A promotoria de justiça se manifestou sustentando a participação do réu no crime. Segundo a polícia, o réu era usuário de drogas e repassou informações e localização da vítima.
A morte da jovem foi decretada pela facção há cerca de dois anos, o que a motivou a se mudar para o endereço da mãe adotiva, no bairro do Paar.
No dia do crime, em 5 de outubro de 2020, Ana Gabrielly Almeida estava na casa da mãe biológica, no bairro da Pratinha II.
Os criminosos, vestidos de garis, invadiram a casa e efetuaram dois disparos na barriga e cinco tiros na cabeça da vítima. Ana Almeida e o bebê, uma menina, morreram no hora.
Segundo a polícia, a motivação do crime foi porque integrantes da facção criminosa acreditavam que a jovem estava repassando informações da organização para a polícia.

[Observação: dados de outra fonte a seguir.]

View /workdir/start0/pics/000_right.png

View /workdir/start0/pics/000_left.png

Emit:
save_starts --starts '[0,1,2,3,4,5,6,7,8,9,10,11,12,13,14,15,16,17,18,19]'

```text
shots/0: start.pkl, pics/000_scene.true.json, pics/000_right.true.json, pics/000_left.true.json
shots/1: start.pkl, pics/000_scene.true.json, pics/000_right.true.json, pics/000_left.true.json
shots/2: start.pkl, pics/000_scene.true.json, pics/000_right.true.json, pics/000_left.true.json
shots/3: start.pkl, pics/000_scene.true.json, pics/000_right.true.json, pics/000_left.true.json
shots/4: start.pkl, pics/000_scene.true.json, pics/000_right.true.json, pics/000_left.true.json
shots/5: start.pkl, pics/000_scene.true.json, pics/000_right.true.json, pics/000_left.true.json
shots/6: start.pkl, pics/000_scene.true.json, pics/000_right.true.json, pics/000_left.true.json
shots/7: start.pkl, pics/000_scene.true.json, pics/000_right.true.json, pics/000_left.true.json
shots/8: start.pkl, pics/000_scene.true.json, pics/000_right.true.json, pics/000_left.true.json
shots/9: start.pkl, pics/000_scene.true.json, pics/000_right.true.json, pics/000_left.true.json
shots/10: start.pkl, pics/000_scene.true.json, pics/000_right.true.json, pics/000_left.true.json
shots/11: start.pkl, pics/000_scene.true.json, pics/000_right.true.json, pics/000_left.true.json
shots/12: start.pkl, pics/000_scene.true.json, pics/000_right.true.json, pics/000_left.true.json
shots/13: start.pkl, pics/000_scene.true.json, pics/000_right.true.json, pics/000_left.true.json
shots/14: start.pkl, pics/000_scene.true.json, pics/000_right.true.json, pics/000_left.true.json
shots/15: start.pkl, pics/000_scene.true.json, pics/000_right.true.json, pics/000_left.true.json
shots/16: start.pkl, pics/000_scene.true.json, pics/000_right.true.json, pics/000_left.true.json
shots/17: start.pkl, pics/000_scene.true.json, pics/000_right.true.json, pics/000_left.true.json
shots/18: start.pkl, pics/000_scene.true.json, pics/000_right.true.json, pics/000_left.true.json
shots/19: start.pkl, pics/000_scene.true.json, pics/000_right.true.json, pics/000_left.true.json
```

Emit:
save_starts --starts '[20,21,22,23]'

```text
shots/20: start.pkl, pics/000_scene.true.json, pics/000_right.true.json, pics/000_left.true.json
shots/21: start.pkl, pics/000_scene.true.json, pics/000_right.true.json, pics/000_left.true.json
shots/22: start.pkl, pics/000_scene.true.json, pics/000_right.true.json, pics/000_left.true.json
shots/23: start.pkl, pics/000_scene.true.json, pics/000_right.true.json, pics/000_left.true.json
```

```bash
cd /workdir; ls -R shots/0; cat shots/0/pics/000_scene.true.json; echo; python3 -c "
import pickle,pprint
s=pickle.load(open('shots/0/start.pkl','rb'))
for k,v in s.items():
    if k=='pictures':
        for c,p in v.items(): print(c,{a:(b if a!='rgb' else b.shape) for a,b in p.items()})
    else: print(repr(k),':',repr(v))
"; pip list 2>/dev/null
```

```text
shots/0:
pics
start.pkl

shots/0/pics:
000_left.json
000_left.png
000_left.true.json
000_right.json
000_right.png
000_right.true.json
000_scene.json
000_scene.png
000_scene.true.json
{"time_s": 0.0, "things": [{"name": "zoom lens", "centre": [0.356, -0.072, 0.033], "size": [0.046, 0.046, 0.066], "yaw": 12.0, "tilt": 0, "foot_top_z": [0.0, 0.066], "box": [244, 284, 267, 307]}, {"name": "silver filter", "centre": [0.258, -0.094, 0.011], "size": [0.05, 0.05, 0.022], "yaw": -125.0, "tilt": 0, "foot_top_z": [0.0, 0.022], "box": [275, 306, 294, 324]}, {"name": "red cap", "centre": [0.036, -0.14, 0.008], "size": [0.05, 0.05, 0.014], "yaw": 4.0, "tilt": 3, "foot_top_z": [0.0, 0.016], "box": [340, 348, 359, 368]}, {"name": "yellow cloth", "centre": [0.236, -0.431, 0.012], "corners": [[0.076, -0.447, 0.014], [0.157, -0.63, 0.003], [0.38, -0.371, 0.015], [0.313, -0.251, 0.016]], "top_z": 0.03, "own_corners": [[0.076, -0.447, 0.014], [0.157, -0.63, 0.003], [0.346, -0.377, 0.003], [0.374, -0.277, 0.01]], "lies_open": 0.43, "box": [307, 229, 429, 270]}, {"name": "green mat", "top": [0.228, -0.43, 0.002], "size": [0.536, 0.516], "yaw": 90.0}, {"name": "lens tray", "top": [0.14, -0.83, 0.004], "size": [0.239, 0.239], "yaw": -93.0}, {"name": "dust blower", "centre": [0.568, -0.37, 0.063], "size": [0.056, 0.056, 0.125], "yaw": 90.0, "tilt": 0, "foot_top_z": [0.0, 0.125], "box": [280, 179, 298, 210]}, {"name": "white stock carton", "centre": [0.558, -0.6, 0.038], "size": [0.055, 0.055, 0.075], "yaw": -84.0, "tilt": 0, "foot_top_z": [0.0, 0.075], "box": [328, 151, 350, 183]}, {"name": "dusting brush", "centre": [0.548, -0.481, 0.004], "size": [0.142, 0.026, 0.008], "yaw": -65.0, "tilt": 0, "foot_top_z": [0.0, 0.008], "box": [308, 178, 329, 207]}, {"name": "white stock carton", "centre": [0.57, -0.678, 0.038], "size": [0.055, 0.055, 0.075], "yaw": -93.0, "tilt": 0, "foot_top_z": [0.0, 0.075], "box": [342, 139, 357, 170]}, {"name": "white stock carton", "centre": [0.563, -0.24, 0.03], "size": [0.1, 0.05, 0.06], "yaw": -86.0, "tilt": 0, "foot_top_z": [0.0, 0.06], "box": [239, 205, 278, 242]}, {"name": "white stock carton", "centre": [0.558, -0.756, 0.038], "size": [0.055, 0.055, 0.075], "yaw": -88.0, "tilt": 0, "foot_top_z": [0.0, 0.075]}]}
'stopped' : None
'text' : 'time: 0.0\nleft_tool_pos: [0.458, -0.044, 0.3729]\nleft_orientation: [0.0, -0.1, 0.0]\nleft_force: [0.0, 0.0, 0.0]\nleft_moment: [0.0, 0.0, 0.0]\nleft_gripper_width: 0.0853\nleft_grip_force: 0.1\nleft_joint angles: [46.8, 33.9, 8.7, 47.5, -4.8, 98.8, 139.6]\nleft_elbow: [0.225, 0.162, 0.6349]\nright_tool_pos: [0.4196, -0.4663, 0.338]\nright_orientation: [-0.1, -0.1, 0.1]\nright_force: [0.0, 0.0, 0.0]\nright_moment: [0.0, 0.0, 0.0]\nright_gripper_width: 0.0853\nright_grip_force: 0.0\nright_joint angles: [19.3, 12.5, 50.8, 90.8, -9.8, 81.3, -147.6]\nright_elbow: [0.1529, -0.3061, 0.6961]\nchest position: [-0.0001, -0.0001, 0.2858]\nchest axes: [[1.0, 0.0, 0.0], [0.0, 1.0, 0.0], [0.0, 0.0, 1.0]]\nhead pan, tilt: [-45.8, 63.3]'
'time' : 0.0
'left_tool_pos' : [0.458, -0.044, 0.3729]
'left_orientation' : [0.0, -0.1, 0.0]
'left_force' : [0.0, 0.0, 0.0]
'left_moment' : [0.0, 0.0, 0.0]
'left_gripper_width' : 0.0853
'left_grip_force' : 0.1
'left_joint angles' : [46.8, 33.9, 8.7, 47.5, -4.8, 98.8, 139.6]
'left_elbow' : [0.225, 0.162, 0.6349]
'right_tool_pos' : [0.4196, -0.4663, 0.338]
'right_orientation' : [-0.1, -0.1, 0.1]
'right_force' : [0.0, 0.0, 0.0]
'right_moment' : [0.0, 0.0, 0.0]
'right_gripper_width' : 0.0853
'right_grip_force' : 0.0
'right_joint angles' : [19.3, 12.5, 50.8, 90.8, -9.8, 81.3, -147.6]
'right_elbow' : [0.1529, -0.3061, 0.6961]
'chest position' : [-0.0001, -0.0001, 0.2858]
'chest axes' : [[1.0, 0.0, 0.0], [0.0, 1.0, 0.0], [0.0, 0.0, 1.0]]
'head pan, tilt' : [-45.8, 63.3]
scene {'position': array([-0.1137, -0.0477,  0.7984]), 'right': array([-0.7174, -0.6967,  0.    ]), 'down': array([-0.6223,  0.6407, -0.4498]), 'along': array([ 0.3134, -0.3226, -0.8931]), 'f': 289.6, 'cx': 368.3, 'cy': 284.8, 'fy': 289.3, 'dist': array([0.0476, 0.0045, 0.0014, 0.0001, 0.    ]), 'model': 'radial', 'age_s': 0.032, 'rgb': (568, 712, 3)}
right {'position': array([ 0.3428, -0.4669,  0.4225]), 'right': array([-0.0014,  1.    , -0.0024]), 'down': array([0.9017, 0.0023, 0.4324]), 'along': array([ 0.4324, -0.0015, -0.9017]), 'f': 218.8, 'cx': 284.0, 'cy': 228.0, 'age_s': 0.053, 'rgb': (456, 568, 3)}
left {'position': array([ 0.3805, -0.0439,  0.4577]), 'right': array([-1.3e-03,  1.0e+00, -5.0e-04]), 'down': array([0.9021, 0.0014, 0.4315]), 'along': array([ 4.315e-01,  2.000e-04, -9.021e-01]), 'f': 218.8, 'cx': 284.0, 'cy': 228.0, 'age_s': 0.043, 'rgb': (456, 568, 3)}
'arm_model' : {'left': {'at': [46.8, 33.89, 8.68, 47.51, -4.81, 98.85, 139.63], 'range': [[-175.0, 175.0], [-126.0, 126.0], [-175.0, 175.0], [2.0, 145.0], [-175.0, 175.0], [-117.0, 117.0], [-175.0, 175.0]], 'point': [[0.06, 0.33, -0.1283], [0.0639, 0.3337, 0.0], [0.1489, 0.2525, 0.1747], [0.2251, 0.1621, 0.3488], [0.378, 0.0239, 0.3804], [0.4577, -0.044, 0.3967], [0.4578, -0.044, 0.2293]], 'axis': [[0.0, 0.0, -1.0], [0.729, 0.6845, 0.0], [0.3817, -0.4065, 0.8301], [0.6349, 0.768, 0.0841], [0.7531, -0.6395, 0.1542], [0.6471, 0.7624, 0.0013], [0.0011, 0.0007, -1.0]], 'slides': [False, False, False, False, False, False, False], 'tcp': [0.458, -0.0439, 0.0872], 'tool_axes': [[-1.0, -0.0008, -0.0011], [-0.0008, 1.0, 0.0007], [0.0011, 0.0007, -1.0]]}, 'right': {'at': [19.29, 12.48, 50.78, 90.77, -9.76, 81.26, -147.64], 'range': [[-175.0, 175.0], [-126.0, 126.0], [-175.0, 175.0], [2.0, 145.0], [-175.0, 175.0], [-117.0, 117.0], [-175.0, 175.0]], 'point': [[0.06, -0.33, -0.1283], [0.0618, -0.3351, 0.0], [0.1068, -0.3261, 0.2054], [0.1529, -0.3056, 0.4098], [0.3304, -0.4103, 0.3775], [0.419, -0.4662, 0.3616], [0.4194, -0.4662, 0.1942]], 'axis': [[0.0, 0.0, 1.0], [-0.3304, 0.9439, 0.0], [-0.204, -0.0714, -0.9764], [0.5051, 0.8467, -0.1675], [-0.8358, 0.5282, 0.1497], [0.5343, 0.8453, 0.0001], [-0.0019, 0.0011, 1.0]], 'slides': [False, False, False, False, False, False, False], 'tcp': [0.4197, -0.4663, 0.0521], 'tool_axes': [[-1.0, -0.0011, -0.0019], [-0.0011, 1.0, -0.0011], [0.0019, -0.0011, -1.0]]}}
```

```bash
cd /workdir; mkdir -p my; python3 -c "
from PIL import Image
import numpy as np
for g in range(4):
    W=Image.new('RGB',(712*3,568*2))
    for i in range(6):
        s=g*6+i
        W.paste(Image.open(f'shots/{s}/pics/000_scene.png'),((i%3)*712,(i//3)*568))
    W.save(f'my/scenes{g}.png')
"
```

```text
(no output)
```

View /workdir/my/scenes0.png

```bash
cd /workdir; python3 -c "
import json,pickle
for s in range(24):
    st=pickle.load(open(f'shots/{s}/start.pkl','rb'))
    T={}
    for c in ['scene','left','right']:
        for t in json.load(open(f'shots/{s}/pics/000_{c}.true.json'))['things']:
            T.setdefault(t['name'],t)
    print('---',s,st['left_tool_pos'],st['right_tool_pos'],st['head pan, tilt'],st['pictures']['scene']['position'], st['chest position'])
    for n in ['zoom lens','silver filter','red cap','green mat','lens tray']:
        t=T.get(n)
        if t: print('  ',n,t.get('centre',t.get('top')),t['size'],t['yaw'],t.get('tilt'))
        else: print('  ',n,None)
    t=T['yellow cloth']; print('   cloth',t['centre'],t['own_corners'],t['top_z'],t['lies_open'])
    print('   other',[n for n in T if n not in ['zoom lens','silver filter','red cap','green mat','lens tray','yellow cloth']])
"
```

Além de José Cavalcante, outras quatro pessoas respondem pelo crime, sendo um na condição de foragido. Uma mulher é a quinta envolvida e um sexto acusado teve extinta a punibilidade por causa de morte.
Os nomes dos acusados são: Jhonny Corrêa de Souza, Camila Fernanda Barroso, Carlos Daniel da Silva Costa, Daniel da Silva dos Santos, Ewerton da Silva Cruz, Marlon da Silva Cruz. (Portal Debate, com g1)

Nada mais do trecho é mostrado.